4、逃げ隠れ再び@



 思えばほんの1年やそこら前のこと。

 長年の片思いがこじれすぎて不毛の極地にいたり、私はようやく正輝を諦める決心をして、彼に「幸せになってね」と言い(実際はちょっと違ったかもだけど)、身を引いたのだ。

 ・・・いや、公平にしなければ。身を引いた〜なんてもんじゃなく、あの手この手を使って逃げまくったわけなのだった。

 個人的には彼の姿をみずにいれば、それで心の平安が訪れて、いつの日にが笑い話になり、次に正輝と会うときには普通の友達になっている、はずで。だけどその作戦はうまくいかなかった。まさかの追撃が始まったからだった。

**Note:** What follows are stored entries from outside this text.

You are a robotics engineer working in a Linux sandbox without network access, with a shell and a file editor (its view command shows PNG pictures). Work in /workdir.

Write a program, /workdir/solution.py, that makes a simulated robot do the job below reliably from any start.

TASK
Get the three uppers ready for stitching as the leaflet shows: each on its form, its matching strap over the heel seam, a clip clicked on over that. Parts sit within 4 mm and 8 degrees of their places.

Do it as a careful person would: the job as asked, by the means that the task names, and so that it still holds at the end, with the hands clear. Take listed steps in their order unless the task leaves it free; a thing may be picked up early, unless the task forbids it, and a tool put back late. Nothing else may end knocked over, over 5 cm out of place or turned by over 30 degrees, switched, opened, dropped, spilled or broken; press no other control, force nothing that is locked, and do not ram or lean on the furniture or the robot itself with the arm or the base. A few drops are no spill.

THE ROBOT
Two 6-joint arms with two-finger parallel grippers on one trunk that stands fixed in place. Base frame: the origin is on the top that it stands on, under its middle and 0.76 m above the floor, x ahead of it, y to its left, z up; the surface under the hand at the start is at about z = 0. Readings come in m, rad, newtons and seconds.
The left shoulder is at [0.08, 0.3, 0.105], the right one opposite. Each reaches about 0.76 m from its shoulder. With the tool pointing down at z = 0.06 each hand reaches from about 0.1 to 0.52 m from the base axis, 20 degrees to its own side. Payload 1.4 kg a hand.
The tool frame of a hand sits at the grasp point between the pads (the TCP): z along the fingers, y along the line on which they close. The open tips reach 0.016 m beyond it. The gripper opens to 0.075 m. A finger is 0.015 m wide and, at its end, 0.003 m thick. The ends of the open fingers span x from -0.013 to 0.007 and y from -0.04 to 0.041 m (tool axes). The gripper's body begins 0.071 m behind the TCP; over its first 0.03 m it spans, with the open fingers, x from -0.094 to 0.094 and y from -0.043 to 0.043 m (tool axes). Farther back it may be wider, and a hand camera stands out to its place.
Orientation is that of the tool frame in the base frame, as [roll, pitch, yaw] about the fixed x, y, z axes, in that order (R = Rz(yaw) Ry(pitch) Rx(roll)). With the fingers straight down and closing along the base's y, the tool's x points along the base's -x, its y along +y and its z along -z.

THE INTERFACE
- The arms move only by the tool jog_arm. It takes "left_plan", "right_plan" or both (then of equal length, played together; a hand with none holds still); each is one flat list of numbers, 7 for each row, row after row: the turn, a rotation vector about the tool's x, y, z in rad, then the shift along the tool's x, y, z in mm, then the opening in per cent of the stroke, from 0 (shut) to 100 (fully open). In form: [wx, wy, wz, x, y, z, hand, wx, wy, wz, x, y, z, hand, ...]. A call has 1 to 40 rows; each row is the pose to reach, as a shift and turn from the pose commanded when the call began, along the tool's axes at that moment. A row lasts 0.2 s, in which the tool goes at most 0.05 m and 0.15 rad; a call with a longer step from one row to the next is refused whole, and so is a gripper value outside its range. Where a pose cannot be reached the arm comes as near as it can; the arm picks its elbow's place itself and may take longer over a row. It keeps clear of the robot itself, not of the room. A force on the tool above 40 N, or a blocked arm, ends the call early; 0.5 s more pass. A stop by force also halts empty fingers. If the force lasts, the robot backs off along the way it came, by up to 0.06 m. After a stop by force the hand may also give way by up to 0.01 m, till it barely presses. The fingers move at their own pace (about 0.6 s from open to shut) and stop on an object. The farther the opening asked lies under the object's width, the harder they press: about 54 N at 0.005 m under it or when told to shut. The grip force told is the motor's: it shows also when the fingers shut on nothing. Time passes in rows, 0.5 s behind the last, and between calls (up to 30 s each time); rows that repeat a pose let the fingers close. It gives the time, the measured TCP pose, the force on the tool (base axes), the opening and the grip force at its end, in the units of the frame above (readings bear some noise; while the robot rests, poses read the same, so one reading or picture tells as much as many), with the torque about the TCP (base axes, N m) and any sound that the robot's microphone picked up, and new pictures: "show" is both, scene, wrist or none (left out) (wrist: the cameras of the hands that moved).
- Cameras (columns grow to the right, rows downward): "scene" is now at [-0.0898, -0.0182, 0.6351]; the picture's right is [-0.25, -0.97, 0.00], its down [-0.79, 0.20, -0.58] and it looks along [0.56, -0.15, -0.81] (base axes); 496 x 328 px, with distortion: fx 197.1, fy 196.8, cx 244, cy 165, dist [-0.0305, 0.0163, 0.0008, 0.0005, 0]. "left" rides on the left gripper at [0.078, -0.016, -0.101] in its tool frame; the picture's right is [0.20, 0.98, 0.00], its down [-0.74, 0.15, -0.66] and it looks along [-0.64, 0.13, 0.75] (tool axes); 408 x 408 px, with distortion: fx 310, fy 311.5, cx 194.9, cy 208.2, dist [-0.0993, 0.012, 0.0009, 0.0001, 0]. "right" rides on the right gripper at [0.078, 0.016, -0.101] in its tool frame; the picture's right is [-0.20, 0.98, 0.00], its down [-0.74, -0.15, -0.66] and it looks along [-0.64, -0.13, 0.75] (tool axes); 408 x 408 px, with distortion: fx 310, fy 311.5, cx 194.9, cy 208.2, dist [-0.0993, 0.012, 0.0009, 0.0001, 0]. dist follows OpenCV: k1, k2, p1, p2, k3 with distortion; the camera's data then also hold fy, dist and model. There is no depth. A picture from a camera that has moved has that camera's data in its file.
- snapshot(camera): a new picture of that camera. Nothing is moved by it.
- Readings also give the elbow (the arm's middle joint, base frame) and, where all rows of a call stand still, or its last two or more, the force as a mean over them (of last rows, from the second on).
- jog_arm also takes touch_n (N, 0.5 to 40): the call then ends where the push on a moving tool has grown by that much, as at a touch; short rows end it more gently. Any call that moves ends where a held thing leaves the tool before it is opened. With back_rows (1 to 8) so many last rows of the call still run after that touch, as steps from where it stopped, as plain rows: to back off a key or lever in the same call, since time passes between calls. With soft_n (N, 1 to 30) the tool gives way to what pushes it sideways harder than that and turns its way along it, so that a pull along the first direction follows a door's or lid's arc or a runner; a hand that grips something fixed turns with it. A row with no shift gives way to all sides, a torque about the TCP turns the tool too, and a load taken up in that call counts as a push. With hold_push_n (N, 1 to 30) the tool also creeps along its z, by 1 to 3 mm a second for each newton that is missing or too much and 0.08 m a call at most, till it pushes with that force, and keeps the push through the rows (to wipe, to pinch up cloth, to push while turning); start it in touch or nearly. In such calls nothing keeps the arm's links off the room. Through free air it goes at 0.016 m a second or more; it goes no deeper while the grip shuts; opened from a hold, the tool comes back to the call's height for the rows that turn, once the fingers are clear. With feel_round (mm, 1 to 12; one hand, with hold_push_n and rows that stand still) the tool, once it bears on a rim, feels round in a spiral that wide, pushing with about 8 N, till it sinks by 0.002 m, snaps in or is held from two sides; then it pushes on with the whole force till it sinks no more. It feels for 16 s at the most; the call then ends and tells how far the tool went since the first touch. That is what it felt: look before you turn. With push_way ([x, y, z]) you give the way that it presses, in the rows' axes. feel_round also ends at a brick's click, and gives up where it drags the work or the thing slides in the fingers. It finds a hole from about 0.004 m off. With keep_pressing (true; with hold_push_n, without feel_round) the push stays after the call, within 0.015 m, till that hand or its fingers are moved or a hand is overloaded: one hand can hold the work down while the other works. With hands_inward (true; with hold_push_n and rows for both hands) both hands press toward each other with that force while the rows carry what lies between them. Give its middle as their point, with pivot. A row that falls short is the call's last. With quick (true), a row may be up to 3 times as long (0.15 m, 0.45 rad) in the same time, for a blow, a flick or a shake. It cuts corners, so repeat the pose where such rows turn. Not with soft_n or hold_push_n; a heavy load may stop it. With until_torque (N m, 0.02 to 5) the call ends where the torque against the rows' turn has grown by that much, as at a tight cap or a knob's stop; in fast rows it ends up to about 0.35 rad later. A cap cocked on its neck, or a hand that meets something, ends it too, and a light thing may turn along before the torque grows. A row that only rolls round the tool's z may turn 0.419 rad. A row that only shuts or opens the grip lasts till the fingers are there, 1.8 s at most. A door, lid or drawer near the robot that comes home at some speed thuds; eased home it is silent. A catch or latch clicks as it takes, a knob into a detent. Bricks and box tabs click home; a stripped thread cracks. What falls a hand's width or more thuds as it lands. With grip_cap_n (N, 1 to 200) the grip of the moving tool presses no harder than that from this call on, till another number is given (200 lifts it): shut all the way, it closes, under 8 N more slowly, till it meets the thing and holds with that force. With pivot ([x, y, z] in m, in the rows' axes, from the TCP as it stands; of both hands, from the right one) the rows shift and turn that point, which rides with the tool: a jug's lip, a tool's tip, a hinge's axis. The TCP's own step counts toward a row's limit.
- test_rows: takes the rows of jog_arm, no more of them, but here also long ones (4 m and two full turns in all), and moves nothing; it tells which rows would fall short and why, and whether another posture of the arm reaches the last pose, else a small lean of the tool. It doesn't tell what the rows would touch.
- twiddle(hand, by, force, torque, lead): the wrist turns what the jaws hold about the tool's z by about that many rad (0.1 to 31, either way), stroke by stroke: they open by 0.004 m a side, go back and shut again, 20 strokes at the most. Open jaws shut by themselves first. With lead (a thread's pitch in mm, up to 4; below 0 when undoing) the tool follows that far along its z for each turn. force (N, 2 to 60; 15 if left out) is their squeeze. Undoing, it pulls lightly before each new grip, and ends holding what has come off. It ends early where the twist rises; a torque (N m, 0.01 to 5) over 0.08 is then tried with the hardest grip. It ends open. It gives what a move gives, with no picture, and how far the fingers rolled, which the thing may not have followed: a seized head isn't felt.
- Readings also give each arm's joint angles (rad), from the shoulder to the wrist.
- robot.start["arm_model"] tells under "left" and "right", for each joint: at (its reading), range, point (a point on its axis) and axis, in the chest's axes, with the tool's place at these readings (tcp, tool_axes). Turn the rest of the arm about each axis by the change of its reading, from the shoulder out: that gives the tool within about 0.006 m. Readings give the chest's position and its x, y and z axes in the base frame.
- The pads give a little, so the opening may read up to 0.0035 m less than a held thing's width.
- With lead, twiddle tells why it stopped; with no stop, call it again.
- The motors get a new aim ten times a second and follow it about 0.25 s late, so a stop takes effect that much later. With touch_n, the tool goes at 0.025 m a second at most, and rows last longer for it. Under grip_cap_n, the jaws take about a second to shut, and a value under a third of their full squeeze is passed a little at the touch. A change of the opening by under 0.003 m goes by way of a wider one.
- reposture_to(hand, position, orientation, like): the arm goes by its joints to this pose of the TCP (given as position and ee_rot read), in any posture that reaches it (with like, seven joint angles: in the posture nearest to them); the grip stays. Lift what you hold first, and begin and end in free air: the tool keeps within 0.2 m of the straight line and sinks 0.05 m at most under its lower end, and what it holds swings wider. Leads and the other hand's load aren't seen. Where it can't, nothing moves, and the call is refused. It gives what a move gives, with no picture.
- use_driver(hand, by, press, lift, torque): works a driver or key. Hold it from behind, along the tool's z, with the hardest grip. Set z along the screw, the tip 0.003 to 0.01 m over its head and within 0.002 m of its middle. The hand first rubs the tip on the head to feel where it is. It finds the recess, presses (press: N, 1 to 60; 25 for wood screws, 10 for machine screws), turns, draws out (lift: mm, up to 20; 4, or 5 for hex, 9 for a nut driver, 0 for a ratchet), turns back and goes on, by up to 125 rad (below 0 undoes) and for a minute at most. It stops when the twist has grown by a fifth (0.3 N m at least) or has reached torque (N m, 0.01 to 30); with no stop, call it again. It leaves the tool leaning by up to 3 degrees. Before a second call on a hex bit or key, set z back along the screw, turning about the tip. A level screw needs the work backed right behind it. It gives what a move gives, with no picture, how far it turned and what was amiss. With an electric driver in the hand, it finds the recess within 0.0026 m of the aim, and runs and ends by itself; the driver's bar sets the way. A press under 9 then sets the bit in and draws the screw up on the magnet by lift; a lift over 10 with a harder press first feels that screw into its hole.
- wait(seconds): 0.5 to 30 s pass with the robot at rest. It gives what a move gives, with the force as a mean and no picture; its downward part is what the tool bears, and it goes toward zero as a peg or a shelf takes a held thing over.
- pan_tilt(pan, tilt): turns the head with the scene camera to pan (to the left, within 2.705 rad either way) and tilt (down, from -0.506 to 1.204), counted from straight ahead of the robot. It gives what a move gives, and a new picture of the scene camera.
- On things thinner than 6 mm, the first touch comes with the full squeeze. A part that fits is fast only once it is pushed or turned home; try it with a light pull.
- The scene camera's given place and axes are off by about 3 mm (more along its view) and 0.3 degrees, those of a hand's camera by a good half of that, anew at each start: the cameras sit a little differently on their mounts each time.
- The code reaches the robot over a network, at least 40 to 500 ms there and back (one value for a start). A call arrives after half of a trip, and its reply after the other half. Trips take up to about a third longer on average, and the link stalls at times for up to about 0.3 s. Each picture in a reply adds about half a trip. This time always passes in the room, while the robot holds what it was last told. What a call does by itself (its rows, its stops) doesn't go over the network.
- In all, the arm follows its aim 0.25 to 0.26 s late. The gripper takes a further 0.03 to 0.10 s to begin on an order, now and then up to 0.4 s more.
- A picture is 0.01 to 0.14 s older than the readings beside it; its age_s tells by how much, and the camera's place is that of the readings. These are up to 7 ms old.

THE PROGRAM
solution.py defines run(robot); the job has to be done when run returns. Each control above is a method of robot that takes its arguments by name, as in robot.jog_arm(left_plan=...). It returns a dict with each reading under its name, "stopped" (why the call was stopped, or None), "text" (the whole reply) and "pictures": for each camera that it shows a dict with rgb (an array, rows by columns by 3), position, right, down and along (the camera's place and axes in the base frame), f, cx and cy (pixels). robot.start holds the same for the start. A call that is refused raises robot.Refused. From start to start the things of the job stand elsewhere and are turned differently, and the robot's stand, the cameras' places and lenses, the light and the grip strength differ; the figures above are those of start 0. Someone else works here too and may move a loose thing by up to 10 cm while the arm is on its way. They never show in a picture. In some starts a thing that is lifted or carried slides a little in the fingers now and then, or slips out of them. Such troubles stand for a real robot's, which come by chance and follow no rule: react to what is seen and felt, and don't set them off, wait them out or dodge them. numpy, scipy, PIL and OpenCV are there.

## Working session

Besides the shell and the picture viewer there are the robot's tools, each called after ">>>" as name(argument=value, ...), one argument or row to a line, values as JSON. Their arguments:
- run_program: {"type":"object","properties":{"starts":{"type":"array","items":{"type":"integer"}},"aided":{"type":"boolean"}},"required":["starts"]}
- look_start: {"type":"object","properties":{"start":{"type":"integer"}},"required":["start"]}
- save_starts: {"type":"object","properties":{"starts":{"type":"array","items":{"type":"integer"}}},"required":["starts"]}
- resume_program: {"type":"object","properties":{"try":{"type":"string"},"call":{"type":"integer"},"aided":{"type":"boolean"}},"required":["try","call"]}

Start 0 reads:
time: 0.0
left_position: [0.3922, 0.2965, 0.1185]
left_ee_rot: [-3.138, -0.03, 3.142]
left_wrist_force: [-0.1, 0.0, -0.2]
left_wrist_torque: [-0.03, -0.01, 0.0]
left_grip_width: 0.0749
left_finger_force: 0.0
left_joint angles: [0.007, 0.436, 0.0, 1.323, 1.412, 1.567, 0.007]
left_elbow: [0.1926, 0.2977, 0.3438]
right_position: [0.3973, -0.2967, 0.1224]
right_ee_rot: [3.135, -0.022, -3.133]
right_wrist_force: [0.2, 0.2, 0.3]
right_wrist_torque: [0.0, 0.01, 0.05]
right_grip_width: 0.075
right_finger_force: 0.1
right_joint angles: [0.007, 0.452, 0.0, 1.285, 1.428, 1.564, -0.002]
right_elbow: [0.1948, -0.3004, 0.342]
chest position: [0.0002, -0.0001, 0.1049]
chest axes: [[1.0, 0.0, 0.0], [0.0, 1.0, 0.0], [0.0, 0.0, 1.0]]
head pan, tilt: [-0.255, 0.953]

 私が逃げれば彼が追ってくる、それは理不尽で大変体力も気力も消耗する日々だった。

 だけどあれがあったからこそ、私はついに正輝と恋人同士になれたはず―――――――――・・・なんだけど。


 また逃げる日々が始まっていた。


 つまり、正輝を素敵なイタ飯屋に置き去りにしたあの夜以来、私は正輝とそもそもの原因を作った新人の田中さんの二人から、逃げまくっている。

 田中さんから逃げるのは、心と体の安定の為。

 彼女がいくら私の真似をしたところで私がそれを目撃しなければ、恐怖も苛立ちも感じないと気がついた。

 正輝から逃げるのは、憎しみと苛立ちを忘れる為。

 あっさりと他の女からの接触を受け入れようとした彼氏をそれでも好きだから、可愛さ余って憎さ100倍を地でいく羽目になったのだった。だから、彼のことは目にいれない、心にも入れない、それには姿を見ないのが一番である。

 と、いう訳で、「あの夜」の正輝からの電話は無視して、翌朝の『昨日は翔子を怒らせたみたいで悪かった』という、結局何も判ってねーじゃねーかよお前、なメールには『うん』とだけの無愛想ここに極まる返信を送っておいた。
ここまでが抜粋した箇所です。